It is hypothesized by New York University Egyptologist Patricia Blackwell Gary and Astronomy senior editor Richard Talcott that the shapes of the ancient Eygyptian pyramid and obelisk were derived from natural phenomena associated with the sun (the sun-god Ra being the Egyptians' greatest deity).[2] The pyramid and obelisk would have been inspired by previously overlooked astronomical phenomena connected with sunrise and sunset: the zodiacal light and Sun pillars, respectively.

The Romans were infatuated with obelisks, to the extent that there are now more than twice as many obelisks standing in Rome as remain in Egypt. All fell after the Roman period except for the Vatican obelisk and were re-erected in different locations.

The tallest Egyptian obelisk graces the square in front of the Lateran Basilica in Rome.

Not all the Egyptian obelisks re-erected in the Roman Empire were set up at Rome. Herod the Great imitated his Roman patrons and set up a red granite Egyptian obelisk in the hippodrome (racetrack) of his grand new city Caesarea in northern Judea. It was discovered by archaeologists and has been re-erected at its former site.

In Constantinople, the Eastern Emperor Theodosius shipped an obelisk in AD 390 and had it set up in his hippodrome, on a specially-built base, where it has weathered Crusaders and Seljuks and stands in the Hippodrome square in modern Istanbul.

Rome is the obelisk capital of the world. The most prominent is the 25.5 m obelisk at Saint Peter's Square in Rome. The obelisk had stood since AD 37 on its site on the wall of the Circus of Nero, flanking St Peter's Basilica:

"The elder Pliny in his Natural History refers to the obelisk's transportation from Egypt to Rome by order of the Emperor Gaius (Caligula) as an outstanding event. The barge that carried it had a huge mast of fir wood which four men's arms could not encircle. One hundred and twenty bushels of lentils were needed for ballast. Having fulfilled its purpose, the gigantic vessel was no longer wanted. Therefore, filled with stones and cement, it was sunk to form the foundations of the foremost quay of the new harbour at Ostia."[3]

Re-erecting the obelisk had daunted even Michelangelo, but Sixtus V was determined on erecting it directly in front of St Peter's, of which the nave was yet to be built, and had a full-sized wooden mock-up erected within months of his election.
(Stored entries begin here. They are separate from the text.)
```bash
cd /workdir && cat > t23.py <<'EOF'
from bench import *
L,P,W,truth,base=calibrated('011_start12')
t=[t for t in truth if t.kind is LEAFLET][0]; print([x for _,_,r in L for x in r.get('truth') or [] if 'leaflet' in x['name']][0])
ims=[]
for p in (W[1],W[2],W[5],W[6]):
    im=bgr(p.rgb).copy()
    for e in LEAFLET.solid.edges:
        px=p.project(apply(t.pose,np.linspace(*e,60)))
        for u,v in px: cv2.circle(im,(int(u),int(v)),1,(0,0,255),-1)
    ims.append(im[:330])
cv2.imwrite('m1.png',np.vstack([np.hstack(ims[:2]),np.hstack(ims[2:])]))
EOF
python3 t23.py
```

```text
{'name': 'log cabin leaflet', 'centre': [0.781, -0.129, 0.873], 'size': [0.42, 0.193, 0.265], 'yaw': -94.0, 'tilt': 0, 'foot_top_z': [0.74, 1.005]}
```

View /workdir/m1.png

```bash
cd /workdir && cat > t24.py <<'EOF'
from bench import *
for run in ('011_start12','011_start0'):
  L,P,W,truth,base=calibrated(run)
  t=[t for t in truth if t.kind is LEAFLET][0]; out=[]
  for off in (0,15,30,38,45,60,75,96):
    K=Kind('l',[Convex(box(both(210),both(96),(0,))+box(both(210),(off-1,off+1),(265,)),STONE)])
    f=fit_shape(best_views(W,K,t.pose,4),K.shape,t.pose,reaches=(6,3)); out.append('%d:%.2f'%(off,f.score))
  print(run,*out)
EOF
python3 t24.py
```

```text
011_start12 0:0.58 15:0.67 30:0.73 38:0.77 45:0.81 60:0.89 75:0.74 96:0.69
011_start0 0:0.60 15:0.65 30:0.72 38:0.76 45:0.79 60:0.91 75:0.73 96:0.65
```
An uproar of suggested projects ensued, but Domenico Fontana, the assistant of Giacomo Della Porta in the Basilica's construction, presented the Pope with a little model crane of wood and a heavy little obelisk of lead, which Sixtus himself was able to raise by turning a little winch with his finger. Fontana had the project. The obelisk, half-buried in the debris of the ages, was first excavated as it stood; then it took from April 30 to May 17 1586 to move it on rollers to the Piazza: it required nearly 1000 men, 140 carthorses, 47 cranes. The re-erection, scheduled for September 14, the Feast of the Exaltation of the Cross, stunned an enormous crowd of silent onlookers. It was a famous feat of engineering, which made the reputation of Fontana, who detailed it in a book magnificently illustrated with copperplate etchings, Della Trasportatione dell’Obelisco Vaticano et delle Fabriche di Nostro Signore Papa Sisto V (1590),[4][5] which itself set a new standard in communicating technical information and influenced subsequent architectural publications by its meticulous precision.[6] Before being re-erected the obelisk was cautiously exorcised. It is said that Fontana had teams of relay horses to make his getaway if the enterprise failed. When Carlo Maderno came to build the nave, he had to put the slightest kink in its axis, to line it precisely with the obelisk.

Another obelisk stands in front of the church of Trinità dei Monti, at the head of the Spanish Steps. There is a further famous obelisk in Rome, sculpted as carried on the back of an elephant. Rome lost one of its obelisks, which had decorated the temple of Isis, where it was uncovered in the 16th century. The Medici claimed it for the Villa Medici, but in 1790 they managed to move it to the Boboli Gardens attached to the Palazzo Pitti in Florence, and left a replica in its stead.

Several more of the original Egyptian obelisks have been shipped and re-erected all over the world. The best-known examples outside Rome are the pair of so-called 21 m Cleopatra's Needles in London and New York City and the 23 m obelisk at the Place de la Concorde in Paris.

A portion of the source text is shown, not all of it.